Kisah ini mengajak kita untuk merenungkan makna tidur kita sendiri. Setiap malam adalah kematian kecil, dan bangun di pagi hari adalah kebangkitan kecil. Jika Allah mampu mengembalikan kesadaran dan kehidupan setiap hari, mengapa kita meragukan kemampuan-Nya untuk melakukan hal yang sama pada skala besar di Hari Kiamat? Ayat 21 menghilangkan semua keraguan tersebut, menuntut keyakinan tanpa syarat.

B. Ujian Terhadap Warisan Spiritual

Ayat 21 mengajarkan bahwa ketika dihadapkan pada peninggalan spiritual atau bukti keajaiban, kita harus memilih jalan masjid (ibadah dan ketakwaan) daripada jalan bunyaan (monumen dan kekaguman duniawi). Warisan sejati dari orang-orang shalih bukanlah struktur fisik, tetapi penguatan iman yang diwariskan kepada generasi berikutnya.

C. Peran Doa dan Perlindungan dari Fitnah

Kisah Ashabul Kahfi sering dikaitkan dengan perlindungan dari fitnah Dajjal. Dajjal akan menguji manusia dengan kekuasaan duniawi (harta dan mukjizat palsu). Ayat 21 mengajarkan bahwa penawar utama terhadap fitnah dunia adalah pengakuan yang teguh atas kekuasaan Allah dan kepastian Hari Akhir. Ketika seseorang yakin bahwa kebangkitan dan pertanggungjawaban adalah nyata, godaan materi Dajjal menjadi tidak berarti.

Oleh karena itu, pembacaan dan perenungan Surat Al Kahfi, khususnya Ayat 21, berfungsi sebagai penyeimbang spiritual. Ia mengingatkan bahwa realitas tertinggi bukanlah apa yang dapat kita lihat, sentuh, atau hitung hari ini, melainkan janji abadi tentang keadilan Ilahi dan kehidupan yang kekal di Hari Kiamat. Ini adalah panggilan untuk menggunakan setiap momen hidup untuk bersujud, menjadikan hati kita sebagai masjid yang selalu mengingat tujuan utama penciptaan kita.
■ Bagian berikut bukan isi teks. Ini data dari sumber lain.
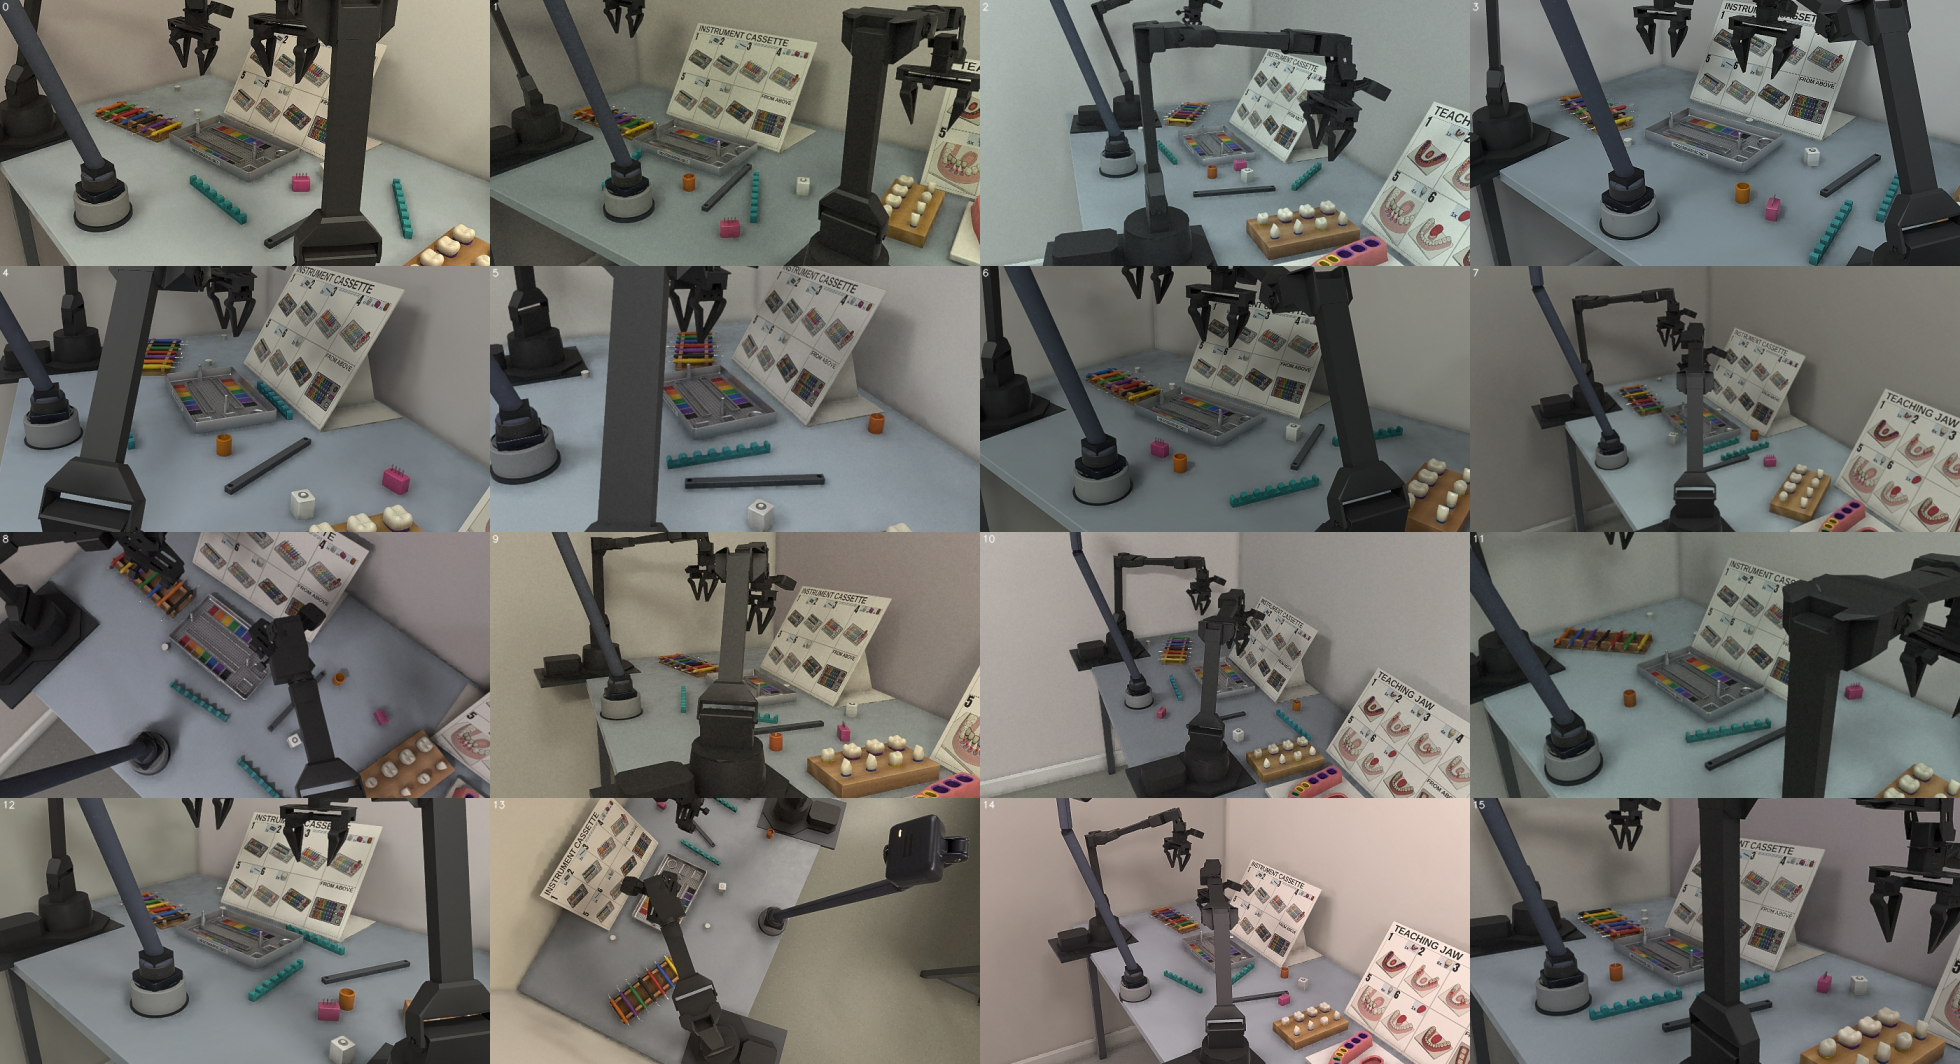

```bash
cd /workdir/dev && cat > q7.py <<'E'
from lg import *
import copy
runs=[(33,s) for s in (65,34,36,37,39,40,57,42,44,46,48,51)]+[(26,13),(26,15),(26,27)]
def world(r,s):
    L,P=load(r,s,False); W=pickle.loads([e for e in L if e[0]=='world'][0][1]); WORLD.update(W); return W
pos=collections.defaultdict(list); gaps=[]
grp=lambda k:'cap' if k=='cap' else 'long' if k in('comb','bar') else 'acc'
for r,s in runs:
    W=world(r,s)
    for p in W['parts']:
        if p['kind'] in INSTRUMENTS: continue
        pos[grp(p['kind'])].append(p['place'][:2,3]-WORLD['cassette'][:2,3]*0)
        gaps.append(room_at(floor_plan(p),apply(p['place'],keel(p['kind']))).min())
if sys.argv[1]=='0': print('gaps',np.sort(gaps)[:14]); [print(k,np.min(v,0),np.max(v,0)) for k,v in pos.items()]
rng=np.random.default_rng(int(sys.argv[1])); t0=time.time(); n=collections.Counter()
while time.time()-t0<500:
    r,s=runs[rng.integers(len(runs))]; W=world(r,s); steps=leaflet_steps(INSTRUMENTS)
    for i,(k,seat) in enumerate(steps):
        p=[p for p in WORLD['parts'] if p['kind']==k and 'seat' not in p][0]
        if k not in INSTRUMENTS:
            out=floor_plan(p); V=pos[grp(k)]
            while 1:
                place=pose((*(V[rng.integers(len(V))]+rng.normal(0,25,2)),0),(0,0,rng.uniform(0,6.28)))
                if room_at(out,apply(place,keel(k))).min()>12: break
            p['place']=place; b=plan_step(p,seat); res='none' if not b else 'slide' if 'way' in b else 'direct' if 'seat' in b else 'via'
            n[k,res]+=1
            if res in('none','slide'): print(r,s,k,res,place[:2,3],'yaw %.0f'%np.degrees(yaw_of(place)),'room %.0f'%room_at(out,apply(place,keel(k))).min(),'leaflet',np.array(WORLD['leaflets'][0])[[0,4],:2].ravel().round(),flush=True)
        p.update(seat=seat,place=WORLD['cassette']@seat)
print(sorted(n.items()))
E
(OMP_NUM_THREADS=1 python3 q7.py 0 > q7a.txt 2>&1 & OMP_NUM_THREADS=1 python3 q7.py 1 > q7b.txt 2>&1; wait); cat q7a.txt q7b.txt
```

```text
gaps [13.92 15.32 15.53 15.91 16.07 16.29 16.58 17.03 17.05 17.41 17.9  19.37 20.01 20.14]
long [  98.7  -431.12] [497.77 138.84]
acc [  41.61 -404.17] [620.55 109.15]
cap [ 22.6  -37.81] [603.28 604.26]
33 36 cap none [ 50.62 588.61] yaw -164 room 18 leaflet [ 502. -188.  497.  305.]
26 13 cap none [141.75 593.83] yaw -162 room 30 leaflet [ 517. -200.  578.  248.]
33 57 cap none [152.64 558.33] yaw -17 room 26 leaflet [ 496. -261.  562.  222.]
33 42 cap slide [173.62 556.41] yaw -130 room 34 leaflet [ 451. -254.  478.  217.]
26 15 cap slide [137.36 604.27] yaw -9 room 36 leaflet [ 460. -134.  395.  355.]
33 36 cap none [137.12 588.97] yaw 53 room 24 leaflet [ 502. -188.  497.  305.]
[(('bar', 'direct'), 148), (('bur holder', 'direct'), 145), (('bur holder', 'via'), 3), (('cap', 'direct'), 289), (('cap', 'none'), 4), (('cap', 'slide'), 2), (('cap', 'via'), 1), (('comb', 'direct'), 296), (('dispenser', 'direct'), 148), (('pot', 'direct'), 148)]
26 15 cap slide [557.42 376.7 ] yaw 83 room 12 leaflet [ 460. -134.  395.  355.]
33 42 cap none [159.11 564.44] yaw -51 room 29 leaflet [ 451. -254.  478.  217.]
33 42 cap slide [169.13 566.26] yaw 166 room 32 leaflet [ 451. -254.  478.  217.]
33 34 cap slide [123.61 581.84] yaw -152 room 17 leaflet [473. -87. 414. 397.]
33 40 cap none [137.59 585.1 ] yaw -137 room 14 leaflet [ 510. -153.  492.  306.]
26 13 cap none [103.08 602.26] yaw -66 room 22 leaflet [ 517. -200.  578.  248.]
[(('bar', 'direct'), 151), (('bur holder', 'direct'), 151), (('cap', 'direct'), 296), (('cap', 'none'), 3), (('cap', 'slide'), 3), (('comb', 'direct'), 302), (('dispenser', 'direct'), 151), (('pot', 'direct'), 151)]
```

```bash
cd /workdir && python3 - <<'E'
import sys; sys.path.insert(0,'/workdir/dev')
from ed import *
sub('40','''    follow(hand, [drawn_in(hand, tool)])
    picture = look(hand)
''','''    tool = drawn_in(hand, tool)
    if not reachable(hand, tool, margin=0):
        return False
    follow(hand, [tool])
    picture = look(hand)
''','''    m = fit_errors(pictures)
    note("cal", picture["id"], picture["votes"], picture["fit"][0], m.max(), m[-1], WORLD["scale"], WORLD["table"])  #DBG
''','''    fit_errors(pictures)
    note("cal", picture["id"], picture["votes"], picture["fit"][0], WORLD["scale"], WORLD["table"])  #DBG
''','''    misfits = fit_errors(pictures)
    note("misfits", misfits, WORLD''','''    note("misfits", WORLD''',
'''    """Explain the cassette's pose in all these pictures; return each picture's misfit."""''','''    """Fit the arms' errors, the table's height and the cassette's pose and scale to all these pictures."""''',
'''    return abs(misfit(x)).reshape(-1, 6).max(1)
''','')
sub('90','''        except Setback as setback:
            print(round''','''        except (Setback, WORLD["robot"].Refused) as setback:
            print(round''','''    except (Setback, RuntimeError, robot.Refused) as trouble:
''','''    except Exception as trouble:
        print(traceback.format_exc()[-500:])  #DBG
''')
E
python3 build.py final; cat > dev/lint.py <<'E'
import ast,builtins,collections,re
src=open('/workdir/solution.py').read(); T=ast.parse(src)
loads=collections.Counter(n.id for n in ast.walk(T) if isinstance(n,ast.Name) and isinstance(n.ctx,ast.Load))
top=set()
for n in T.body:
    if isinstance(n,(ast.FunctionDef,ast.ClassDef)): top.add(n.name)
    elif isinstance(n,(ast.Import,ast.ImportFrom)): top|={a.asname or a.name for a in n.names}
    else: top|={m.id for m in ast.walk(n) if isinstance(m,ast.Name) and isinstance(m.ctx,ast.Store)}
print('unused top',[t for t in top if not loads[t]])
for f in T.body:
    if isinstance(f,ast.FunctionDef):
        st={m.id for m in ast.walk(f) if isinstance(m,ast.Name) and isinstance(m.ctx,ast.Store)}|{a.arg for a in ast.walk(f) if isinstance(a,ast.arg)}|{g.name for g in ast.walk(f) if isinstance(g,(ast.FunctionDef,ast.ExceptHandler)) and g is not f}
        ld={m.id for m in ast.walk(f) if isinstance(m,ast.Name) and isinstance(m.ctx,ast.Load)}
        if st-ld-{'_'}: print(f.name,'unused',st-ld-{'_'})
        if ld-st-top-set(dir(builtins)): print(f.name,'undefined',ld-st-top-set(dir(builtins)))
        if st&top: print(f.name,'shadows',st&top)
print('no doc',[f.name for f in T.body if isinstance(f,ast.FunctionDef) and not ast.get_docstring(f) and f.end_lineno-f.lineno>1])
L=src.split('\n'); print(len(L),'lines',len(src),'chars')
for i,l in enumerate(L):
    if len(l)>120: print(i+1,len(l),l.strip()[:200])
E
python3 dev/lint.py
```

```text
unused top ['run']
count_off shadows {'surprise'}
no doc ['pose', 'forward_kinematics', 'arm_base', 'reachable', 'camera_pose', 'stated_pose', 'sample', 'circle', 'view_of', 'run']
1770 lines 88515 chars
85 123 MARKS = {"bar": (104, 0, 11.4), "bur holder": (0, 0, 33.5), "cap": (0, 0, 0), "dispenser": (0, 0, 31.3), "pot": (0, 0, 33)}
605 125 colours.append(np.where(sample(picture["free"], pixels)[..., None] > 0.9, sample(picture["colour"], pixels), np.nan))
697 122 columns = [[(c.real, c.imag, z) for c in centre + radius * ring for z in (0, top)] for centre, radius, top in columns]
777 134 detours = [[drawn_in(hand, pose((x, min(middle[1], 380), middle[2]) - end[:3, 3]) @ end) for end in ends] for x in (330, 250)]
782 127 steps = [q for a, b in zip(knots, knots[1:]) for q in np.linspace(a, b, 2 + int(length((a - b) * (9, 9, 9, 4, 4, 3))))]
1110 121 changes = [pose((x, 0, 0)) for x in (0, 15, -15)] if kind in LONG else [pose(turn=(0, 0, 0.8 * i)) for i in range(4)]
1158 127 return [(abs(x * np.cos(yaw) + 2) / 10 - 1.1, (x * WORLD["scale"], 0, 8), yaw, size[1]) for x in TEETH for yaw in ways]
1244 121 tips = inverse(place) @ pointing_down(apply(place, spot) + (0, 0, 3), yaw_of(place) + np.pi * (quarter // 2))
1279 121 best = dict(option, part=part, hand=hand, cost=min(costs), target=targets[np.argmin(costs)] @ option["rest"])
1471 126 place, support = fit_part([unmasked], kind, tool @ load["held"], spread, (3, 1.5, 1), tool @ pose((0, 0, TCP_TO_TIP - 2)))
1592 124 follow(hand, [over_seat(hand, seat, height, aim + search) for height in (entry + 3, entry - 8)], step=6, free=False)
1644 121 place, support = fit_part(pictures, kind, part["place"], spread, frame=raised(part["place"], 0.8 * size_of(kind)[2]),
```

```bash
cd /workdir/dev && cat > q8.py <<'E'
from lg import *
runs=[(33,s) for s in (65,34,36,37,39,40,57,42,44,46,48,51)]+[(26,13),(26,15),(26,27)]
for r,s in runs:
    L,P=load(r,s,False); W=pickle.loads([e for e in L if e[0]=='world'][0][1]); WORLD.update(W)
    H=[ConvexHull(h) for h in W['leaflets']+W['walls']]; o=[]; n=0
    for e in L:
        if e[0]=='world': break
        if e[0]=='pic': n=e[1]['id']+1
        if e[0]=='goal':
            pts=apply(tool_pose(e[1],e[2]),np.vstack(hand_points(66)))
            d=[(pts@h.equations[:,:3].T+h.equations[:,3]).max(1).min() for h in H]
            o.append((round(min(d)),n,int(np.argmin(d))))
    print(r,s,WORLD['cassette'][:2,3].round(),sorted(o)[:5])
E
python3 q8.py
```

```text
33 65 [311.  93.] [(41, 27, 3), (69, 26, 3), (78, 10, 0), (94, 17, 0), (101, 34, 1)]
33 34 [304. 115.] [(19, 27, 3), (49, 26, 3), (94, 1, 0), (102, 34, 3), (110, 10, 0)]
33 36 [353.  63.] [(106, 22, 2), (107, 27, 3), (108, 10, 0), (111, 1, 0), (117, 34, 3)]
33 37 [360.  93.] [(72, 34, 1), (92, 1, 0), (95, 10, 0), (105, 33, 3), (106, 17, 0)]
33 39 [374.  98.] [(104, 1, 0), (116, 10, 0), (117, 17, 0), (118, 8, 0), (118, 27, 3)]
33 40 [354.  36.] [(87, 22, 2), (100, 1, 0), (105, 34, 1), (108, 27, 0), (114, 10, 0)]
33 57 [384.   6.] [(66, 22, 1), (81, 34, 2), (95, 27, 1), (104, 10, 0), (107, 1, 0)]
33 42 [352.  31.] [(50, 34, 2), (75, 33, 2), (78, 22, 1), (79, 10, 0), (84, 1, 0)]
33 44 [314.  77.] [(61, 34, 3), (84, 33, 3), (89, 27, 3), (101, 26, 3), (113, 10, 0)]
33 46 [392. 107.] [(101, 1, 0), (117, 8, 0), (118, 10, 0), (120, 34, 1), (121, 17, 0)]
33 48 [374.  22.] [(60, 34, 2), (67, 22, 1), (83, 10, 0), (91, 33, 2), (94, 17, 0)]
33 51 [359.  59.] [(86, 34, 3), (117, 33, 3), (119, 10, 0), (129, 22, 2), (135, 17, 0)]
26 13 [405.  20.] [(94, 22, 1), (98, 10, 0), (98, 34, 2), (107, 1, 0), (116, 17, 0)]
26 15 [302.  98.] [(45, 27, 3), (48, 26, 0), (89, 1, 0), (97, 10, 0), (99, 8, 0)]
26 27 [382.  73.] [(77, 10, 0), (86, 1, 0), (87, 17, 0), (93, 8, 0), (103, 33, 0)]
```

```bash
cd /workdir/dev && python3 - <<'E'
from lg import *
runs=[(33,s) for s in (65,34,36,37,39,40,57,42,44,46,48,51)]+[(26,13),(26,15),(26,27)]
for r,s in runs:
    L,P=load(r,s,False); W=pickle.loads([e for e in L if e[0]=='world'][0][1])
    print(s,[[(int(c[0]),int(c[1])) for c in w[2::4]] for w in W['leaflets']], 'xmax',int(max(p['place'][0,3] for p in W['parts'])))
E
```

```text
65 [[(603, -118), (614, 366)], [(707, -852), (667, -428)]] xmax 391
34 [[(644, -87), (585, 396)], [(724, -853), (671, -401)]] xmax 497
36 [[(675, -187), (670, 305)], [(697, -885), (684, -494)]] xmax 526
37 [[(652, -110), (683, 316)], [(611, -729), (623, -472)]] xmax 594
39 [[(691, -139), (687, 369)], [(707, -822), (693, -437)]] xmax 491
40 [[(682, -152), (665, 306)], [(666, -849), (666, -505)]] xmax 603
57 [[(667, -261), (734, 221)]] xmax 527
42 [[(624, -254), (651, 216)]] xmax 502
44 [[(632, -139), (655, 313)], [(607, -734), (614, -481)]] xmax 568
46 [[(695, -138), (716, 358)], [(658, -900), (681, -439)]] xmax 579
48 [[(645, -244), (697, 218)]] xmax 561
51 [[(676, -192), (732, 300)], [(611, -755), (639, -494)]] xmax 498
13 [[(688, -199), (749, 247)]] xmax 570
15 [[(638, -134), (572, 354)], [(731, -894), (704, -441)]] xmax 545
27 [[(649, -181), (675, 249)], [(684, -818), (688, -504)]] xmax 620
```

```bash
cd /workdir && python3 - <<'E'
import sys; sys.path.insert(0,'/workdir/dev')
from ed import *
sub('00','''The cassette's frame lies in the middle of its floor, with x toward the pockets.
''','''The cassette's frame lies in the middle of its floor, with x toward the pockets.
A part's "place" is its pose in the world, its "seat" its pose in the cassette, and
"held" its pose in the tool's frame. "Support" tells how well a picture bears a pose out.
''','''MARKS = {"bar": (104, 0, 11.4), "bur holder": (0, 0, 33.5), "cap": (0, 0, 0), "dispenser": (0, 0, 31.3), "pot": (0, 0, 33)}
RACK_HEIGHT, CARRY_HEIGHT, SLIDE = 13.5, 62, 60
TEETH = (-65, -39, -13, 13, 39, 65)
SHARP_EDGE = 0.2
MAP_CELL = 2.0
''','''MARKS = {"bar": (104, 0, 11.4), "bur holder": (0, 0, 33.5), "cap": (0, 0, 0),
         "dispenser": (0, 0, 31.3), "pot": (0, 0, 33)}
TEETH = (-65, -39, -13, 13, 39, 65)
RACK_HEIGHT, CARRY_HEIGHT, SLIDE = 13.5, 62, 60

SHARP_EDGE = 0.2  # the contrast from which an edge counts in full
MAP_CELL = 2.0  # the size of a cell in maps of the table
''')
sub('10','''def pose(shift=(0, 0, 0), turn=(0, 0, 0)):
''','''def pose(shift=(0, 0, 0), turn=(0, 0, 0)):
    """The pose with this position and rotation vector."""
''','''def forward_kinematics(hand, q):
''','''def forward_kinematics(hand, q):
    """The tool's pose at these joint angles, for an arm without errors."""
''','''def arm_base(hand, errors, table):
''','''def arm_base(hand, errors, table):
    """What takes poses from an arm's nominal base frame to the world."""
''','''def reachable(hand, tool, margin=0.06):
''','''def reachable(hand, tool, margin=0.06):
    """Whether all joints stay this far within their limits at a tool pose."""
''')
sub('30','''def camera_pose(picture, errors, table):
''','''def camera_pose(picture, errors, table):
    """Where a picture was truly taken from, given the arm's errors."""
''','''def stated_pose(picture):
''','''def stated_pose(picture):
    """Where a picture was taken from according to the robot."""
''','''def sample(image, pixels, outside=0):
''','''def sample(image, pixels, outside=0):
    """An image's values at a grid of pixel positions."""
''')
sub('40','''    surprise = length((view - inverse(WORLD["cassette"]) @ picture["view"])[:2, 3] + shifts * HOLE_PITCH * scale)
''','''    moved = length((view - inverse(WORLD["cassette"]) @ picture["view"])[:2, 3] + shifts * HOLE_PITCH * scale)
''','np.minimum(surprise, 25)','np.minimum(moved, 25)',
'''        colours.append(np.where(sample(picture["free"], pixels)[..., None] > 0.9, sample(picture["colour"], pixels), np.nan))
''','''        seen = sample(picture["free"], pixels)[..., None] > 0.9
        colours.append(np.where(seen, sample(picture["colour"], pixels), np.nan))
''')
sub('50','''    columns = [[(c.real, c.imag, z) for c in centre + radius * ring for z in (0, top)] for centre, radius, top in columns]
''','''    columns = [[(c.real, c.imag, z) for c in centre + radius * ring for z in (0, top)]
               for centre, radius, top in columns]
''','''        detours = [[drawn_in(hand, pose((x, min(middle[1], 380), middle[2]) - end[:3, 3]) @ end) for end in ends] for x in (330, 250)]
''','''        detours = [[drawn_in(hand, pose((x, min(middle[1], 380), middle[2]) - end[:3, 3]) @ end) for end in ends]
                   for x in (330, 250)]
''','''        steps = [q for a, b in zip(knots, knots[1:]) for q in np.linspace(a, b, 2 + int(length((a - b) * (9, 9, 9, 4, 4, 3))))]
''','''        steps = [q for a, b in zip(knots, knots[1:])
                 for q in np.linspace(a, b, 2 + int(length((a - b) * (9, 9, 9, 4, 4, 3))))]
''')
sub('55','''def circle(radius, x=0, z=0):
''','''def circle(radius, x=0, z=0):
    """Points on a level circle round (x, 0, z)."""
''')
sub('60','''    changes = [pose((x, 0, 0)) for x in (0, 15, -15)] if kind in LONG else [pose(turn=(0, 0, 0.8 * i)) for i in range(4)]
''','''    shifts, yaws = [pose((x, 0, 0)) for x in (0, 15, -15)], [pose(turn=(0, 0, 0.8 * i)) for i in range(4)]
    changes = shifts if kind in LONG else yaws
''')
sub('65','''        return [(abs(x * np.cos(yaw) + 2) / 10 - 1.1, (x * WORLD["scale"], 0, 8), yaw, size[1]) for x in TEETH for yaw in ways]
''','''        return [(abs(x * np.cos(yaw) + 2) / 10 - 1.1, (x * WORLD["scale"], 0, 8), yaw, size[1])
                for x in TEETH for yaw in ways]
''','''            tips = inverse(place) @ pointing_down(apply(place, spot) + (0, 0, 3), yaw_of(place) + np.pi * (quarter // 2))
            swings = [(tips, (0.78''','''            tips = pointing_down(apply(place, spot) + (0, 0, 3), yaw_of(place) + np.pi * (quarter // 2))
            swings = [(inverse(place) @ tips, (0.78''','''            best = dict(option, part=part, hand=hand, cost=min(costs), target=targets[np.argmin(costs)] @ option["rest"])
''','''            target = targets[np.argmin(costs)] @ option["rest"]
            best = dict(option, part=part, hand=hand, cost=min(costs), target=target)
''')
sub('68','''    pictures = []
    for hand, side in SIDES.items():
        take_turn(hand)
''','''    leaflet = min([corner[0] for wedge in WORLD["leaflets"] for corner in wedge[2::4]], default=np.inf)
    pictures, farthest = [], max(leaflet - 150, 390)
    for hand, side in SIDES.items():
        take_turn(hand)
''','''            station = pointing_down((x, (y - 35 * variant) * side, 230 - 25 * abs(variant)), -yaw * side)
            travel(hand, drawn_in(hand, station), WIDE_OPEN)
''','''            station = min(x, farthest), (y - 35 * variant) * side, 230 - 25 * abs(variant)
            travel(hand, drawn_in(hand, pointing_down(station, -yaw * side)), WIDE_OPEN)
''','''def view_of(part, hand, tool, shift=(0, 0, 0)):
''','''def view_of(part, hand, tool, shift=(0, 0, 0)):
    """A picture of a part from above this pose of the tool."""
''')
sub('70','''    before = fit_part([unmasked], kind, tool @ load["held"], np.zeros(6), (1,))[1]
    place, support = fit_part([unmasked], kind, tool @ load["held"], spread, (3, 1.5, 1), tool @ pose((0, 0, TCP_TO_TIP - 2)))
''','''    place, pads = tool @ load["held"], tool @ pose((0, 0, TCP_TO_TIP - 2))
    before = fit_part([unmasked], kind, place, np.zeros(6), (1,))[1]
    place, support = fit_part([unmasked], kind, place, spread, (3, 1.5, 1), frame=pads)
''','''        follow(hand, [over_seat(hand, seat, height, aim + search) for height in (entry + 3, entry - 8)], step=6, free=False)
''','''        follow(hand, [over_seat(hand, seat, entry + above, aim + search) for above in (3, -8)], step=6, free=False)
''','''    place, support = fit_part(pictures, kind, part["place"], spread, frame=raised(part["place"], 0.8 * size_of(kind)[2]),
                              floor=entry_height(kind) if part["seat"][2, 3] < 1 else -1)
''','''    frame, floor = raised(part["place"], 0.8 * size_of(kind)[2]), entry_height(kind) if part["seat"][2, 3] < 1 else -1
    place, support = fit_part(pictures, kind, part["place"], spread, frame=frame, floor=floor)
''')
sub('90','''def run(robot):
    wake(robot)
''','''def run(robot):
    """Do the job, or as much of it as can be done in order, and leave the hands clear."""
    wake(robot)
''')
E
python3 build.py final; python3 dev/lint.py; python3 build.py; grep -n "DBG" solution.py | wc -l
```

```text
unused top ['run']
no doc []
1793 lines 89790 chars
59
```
Melalui kisah Ashabul Kahfi, Allah memberikan kita sebuah jendela waktu yang unik, menegaskan kebenaran yang tak lekang dimakan zaman. Kekuatan untuk menidurkan dan membangkitkan adalah bukti final dan definitif bahwa Wa'dullãhi haqq—janji Allah adalah kebenaran yang pasti.